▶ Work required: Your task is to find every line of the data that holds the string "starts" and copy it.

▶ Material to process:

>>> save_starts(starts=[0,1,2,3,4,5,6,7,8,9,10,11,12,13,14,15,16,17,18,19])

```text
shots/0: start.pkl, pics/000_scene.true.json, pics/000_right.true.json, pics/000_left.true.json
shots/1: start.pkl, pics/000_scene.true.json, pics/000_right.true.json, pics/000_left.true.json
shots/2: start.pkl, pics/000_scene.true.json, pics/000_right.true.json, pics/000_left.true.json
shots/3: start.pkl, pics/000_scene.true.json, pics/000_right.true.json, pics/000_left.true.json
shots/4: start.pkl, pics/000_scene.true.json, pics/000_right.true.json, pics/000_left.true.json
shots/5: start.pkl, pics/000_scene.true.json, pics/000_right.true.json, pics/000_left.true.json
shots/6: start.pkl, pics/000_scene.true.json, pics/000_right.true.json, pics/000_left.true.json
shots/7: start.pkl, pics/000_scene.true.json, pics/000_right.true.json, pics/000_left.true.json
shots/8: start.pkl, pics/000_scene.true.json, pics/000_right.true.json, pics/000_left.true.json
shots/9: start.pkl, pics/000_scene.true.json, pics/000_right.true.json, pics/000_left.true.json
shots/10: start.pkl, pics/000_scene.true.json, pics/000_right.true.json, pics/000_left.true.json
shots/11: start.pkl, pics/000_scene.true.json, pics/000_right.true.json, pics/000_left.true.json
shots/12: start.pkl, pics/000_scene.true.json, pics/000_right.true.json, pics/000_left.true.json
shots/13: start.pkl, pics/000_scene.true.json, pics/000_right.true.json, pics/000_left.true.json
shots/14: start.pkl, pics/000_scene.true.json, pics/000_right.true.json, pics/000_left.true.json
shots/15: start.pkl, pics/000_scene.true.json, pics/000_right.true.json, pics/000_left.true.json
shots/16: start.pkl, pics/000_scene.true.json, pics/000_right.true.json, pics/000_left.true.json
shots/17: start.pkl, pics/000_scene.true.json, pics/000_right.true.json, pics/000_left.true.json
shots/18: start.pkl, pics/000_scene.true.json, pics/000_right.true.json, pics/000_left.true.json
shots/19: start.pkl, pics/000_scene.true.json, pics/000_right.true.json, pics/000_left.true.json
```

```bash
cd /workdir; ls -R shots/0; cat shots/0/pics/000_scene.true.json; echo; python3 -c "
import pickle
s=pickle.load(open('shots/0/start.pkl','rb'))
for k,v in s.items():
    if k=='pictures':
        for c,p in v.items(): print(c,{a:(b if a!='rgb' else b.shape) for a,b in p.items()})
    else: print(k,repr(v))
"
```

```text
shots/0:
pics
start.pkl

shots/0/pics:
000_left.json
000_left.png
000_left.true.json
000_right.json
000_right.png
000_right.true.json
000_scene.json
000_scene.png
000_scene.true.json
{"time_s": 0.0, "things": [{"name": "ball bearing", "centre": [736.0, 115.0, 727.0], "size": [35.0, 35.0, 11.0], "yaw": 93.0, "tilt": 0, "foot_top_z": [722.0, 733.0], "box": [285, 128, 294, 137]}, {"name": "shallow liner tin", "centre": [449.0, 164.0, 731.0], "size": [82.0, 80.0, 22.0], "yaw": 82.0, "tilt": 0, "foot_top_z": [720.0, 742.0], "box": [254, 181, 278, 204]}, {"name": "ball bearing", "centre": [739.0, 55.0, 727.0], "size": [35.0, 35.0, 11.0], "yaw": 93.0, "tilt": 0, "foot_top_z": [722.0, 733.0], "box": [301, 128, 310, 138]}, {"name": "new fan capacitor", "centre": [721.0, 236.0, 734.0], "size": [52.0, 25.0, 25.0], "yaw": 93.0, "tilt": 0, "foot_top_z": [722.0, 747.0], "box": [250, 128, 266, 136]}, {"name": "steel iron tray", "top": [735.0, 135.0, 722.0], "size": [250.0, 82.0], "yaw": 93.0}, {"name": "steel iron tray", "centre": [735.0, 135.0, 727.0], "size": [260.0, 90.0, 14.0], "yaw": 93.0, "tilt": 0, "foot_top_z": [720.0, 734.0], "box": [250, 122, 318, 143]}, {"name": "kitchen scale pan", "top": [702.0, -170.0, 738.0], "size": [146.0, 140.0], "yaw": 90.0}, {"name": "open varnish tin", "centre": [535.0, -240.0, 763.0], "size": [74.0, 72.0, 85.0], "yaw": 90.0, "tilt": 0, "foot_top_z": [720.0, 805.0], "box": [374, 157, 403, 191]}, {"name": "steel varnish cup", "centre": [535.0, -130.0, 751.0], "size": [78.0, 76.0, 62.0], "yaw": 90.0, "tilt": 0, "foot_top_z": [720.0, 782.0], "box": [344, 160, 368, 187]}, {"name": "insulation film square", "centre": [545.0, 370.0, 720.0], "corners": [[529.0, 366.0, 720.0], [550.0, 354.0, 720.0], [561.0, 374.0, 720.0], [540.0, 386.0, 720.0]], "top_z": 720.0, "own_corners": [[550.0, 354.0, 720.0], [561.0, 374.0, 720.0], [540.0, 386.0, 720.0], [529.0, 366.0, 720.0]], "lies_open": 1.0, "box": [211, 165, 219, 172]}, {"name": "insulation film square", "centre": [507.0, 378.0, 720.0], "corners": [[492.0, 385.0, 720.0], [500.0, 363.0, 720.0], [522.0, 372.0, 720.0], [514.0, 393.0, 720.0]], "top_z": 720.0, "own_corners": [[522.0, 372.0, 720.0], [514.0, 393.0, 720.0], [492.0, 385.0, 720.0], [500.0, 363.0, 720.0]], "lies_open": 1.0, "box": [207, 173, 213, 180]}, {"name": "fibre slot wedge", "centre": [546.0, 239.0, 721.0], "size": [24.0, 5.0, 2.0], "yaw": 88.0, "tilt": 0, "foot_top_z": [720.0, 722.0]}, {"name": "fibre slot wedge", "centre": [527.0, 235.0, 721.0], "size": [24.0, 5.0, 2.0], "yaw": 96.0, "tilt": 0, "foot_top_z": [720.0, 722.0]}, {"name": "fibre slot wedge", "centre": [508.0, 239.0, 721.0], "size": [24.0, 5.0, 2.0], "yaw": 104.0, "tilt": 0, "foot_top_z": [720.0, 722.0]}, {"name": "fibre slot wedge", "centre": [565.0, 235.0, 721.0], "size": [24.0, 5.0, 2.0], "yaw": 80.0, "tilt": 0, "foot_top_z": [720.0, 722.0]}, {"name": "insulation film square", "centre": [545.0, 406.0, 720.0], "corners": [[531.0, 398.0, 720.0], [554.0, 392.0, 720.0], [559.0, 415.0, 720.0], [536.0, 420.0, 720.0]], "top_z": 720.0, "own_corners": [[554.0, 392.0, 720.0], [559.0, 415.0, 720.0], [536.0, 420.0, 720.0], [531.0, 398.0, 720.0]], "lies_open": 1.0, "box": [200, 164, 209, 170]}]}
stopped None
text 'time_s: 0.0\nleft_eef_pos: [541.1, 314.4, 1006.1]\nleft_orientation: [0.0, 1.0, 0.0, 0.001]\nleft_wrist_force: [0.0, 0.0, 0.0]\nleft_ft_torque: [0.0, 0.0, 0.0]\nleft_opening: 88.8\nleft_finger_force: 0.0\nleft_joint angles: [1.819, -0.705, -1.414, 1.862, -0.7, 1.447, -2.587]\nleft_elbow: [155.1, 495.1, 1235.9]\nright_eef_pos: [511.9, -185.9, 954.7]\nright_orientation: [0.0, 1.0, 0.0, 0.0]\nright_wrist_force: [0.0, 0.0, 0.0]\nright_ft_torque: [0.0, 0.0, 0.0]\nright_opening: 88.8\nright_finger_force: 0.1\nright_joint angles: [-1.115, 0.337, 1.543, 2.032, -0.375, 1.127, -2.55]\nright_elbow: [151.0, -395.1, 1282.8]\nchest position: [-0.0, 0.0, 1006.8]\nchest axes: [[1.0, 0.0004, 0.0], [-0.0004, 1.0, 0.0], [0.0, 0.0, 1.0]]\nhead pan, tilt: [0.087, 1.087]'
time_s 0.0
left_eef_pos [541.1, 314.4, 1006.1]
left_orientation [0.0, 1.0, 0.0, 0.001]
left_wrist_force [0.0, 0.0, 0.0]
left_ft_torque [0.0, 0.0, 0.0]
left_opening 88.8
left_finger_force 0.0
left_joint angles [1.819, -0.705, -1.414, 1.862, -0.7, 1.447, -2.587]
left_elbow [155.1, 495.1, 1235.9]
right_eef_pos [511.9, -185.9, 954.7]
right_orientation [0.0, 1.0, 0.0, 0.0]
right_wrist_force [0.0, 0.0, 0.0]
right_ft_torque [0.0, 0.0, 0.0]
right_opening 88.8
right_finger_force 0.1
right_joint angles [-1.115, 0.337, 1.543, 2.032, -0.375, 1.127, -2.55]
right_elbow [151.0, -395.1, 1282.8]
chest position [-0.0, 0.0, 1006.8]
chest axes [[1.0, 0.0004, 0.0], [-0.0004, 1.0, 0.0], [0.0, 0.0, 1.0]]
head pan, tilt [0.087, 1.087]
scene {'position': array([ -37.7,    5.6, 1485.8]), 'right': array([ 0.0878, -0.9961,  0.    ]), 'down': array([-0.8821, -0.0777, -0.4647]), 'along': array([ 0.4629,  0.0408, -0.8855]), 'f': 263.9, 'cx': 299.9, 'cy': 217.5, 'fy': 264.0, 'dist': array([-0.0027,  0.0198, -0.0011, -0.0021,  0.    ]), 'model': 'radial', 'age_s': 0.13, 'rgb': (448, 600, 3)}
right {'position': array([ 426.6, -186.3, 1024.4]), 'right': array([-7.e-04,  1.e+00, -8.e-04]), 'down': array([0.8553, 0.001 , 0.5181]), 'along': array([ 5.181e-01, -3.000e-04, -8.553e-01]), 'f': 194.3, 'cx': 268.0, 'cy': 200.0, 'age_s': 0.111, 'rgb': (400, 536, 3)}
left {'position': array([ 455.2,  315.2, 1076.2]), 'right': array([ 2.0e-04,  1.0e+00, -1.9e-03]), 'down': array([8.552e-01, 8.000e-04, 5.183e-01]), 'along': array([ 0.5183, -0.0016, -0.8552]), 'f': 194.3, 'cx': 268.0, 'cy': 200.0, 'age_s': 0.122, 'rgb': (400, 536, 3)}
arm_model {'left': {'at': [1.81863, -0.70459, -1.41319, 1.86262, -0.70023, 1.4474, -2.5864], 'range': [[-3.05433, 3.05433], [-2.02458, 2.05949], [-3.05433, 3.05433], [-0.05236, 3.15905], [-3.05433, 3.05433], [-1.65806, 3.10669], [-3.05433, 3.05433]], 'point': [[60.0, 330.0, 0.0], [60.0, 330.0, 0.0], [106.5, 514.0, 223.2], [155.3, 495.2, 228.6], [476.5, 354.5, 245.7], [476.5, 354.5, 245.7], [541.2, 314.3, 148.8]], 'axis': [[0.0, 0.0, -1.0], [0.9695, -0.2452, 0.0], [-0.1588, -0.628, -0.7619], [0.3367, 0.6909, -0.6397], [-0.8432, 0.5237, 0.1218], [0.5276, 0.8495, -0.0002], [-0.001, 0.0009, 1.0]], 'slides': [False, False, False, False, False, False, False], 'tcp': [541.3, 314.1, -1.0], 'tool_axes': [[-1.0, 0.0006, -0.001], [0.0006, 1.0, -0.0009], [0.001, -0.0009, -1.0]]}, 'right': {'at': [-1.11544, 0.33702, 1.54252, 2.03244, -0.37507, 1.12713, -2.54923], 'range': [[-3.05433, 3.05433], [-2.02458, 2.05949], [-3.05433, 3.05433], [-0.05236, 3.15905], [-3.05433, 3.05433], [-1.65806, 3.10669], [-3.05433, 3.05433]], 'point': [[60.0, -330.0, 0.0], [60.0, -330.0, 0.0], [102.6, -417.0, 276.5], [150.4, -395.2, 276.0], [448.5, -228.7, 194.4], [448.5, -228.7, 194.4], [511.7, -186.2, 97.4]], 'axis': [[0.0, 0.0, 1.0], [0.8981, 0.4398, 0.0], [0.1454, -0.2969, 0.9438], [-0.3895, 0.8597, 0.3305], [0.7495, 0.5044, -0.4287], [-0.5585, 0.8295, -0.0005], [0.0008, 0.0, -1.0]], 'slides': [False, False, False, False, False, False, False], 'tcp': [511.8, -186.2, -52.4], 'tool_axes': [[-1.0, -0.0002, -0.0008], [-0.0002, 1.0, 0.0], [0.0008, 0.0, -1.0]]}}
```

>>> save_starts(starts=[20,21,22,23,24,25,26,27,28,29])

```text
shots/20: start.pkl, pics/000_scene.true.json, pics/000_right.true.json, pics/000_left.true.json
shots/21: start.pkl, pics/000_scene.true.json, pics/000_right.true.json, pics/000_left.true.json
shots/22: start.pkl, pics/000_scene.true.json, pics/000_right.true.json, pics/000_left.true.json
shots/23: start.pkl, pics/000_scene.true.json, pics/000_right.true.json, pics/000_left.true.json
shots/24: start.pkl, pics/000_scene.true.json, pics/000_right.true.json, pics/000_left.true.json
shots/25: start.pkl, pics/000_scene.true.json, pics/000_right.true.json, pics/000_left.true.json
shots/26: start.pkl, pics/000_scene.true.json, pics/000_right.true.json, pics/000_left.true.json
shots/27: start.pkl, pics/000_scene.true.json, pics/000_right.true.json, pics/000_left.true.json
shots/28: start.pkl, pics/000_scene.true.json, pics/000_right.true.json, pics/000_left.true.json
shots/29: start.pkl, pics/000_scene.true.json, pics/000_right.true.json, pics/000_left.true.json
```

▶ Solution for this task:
>>> save_starts(starts=[0,1,2,3,4,5,6,7,8,9,10,11,12,13,14,15,16,17,18,19])
>>> save_starts(starts=[20,21,22,23,24,25,26,27,28,29])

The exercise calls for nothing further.